In contrast to this prior artistic practice, here are some samples of the Renaissance art studied by Steinberg:












In the first picture, Mary's mother is fondling the penis of the baby Jesus.  In the second picture, the resurrected Jesus is shown with an erection.  The third is a picture of Michelangelo's sculpture Risen Christ, with a full penis and testicles.  The last picture shows what was done to Michelangelo's sculpture a few centuries later, when it was copied--the penis has been hidden by a bronze loincloth!

Before and after the Renaissance, artists were forbidden to show the penis and testicles of Christ, because this seemed shameful.  And even today when some contemporary artists have shown Christ with an erection, this is regarded as shocking and blasphemous.  But if one truly believes that Christ's incarnation requires that He fully take on the human nature of a man, would this not require that He have the sexual organs and desires of a real man?  The Renaissance artists thought so.

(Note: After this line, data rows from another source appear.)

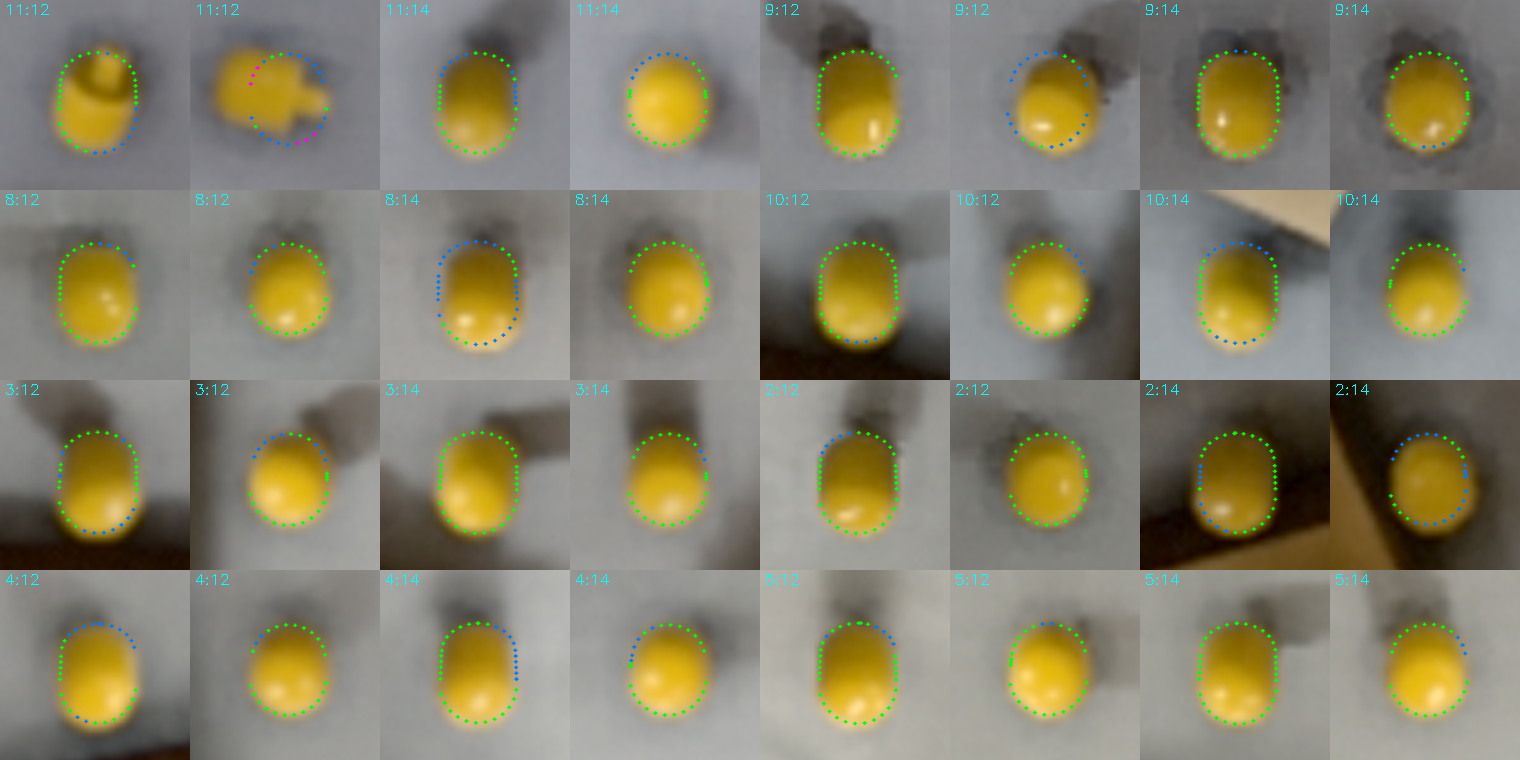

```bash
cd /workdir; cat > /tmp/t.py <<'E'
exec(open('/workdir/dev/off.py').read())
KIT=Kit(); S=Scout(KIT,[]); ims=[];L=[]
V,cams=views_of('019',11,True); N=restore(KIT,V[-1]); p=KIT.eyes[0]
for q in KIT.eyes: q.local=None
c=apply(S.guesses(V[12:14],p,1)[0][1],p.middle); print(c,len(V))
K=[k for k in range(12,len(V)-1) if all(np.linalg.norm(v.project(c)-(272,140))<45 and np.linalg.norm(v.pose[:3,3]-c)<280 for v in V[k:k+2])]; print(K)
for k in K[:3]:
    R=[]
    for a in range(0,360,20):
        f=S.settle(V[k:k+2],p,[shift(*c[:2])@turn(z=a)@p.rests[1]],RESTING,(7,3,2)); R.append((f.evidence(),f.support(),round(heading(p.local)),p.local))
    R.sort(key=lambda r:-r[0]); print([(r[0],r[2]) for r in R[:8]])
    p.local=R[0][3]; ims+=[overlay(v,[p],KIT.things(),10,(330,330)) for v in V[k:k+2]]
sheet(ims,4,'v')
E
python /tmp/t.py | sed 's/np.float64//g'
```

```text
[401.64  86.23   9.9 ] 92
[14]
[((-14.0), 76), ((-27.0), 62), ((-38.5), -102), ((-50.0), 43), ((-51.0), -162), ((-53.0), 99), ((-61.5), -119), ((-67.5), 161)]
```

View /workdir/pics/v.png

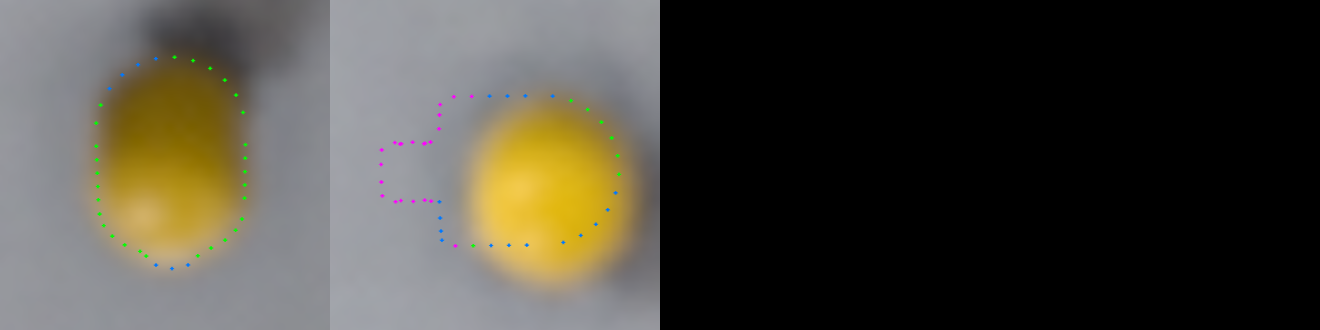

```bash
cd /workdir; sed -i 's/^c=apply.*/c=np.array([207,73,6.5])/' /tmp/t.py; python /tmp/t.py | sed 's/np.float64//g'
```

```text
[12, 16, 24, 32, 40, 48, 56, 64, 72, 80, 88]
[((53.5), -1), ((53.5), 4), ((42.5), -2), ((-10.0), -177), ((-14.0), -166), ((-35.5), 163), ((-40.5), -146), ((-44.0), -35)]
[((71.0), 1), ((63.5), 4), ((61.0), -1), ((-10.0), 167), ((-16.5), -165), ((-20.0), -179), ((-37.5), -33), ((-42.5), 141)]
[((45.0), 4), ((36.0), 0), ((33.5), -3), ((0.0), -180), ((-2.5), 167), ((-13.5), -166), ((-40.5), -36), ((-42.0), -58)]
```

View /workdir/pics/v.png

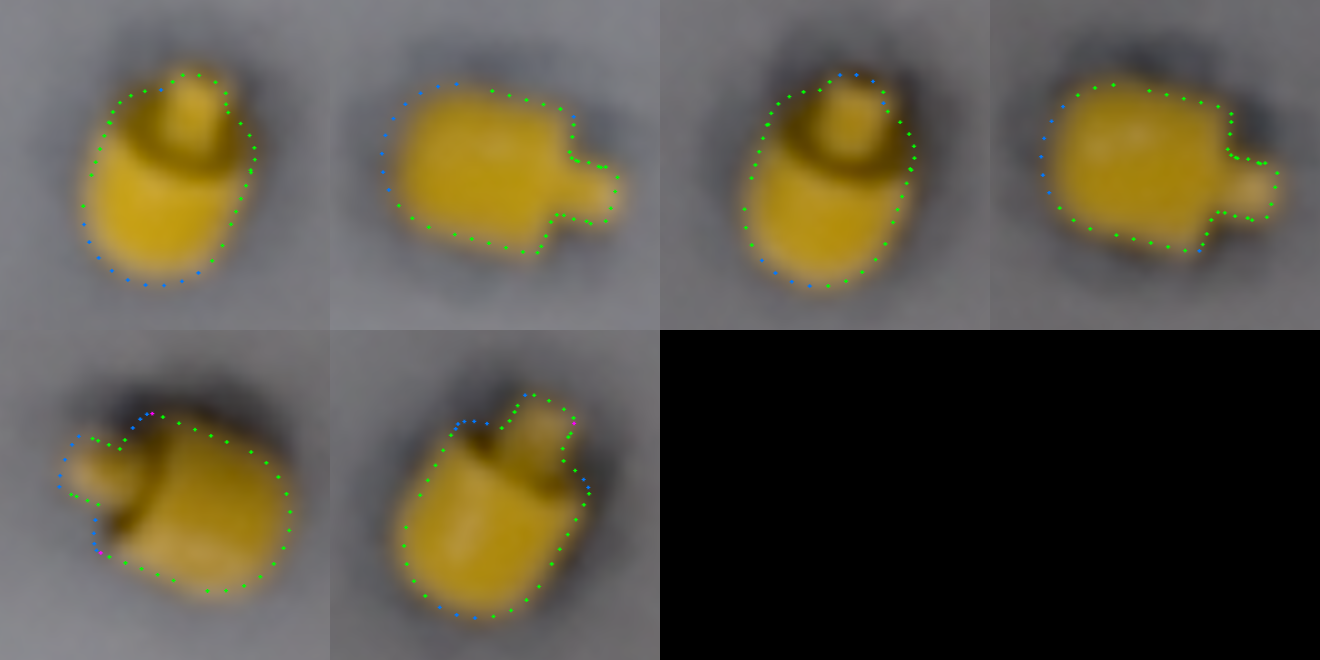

Michelangelo was a homosexual, and one can see in his artistic presentations of the male body a homoerotic pleasure in male beauty, including the bodily eroticism of Christ.  By supporting and displaying Michelangelo's art, the Catholic Church manifests a homoerotic aestheticism that contradicts its condemnation of homosexuality as sinful and unnatural.

Sipe has argued that the Catholic Church and Christianity generally lack a credible teaching about the sexual nature of human beings.  He has suggested that Christians would benefit from considering the sociobiological account of human sexual nature as put forth by Edward O. Wilson (in On Human Nature).  This sociobiological theory recognizes that the evolved sexual nature of human beings inclines them to sexual pleasure as a good in itself that is directed not just to procreation but also to bonding, and that homosexuality might be an evolved propensity for bonding.